We, the self-righteous, will bash the U for the next few weeks, as we have bashed USC, OSU, UNC, UT Oregon and any other school who doesn't happen to be ours. We will continue to denegrate these schools until ours gets caught. Then we solemnly swear to blame the media and make excuses for the reprehensible behavior of our team. And then we will criticize the other self-righteous ones who blaspheme our schools. This cycle will continue until all of the schools get caught. And trust us, they WILL get caught because it is a universal problem.



Since: Aug 18, 2006
Posted on: August 16, 2011 8:52 pm
 

Report: UM coaches, staff knew of violations

From a Buckeye fan to all the Canes fans...don't get all bent out of shape.

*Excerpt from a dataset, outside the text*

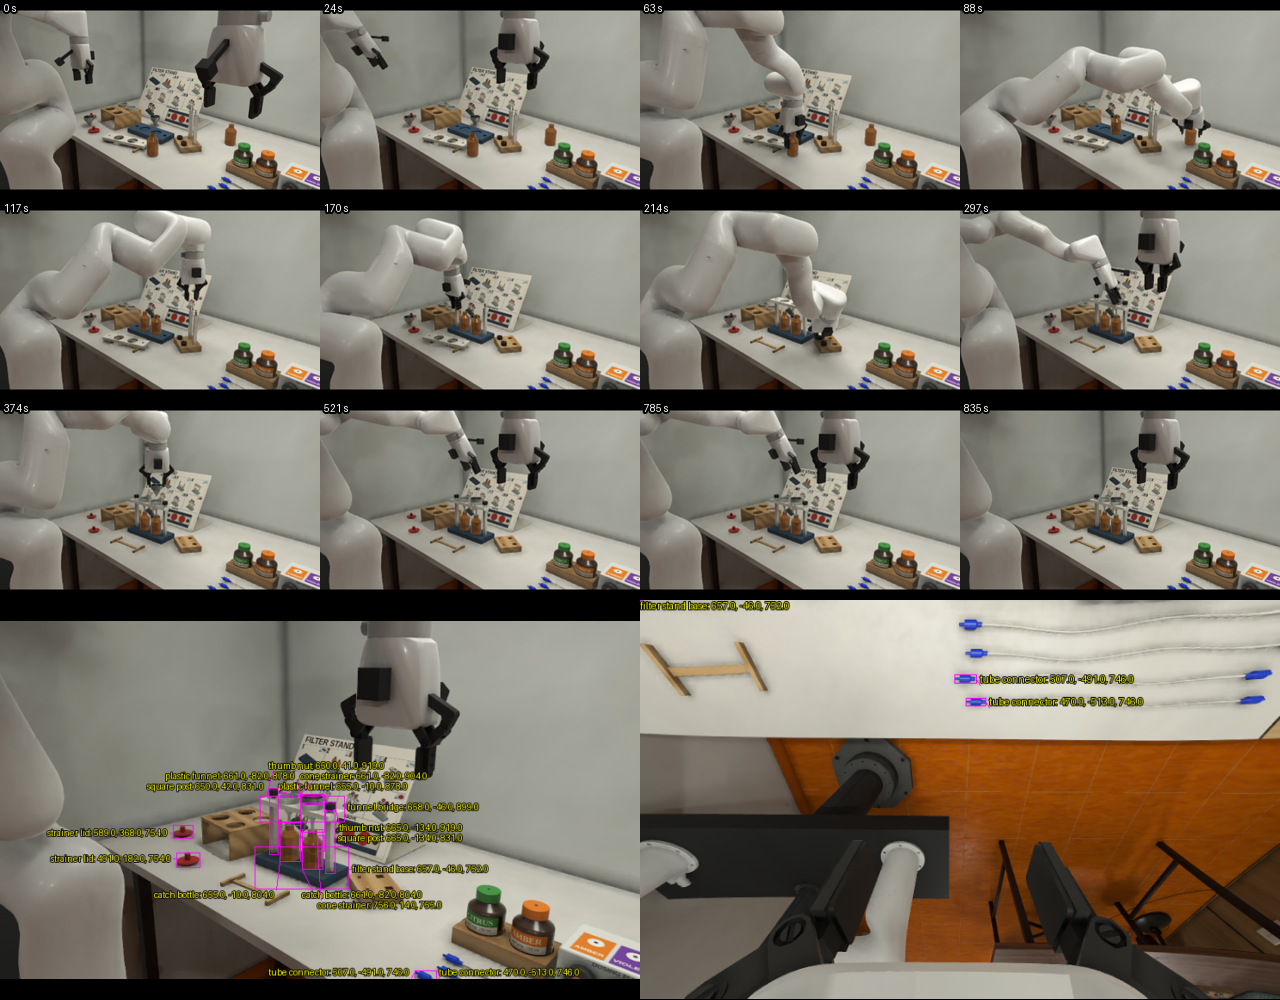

Yea, it looks bad...real bad, but if the last 6 months have taugh me anything, it's not to buy a f**king word the media says. Wait it out, wait for the NCAA to investigate and see if they even formally charge you guys. I'm not so ignorant that I don't think stuff goes on behind the scenes in CFB, but that's a story straight out of Hollywood. Plus, how depndable is their source? A guy in prison for a PONZI scheme? I hope it works out for you Canes fans, I really do...the media will be relentless in calling for your heads because they think they matter.




Since: Sep 10, 2008
Posted on: August 16, 2011 8:51 pm
 

Report: UM coaches, staff knew of violations

HAAAAAAAAAAAAAAAAAAAAAAAAAAAAAA&nbs
p;  CAN YOU SAY DEATH PENALTY ???????????????????????



Since: Oct 11, 2009
Posted on: August 16, 2011 8:50 pm
 

Report: UM coaches, staff knew of violations

Hey Willis McGahee!  Do you know the definition of hypocrisy?  Wasn't it you that was screaming Miami deserved the "2002 National Championship Ring" because Ohio State cheated?  Selling memorabilia for Tats seems trivial compared to millions spent on on Booze, Drugs, and Hookers.  Too bad I don't have this option with Miami in my NCAA 12 game!



Since: Oct 12, 2010
Posted on: August 16, 2011 8:49 pm
 

Report: UM coaches, staff knew of violations

Paul Dee was Athletic Director at University of Miami from 1993-2008.  He was head of the NCAA COI that handed down the penalty to USC, presumbaly as a cover for the scam that he ran at Miami.  It would have worked if Shapiro did not get arrested.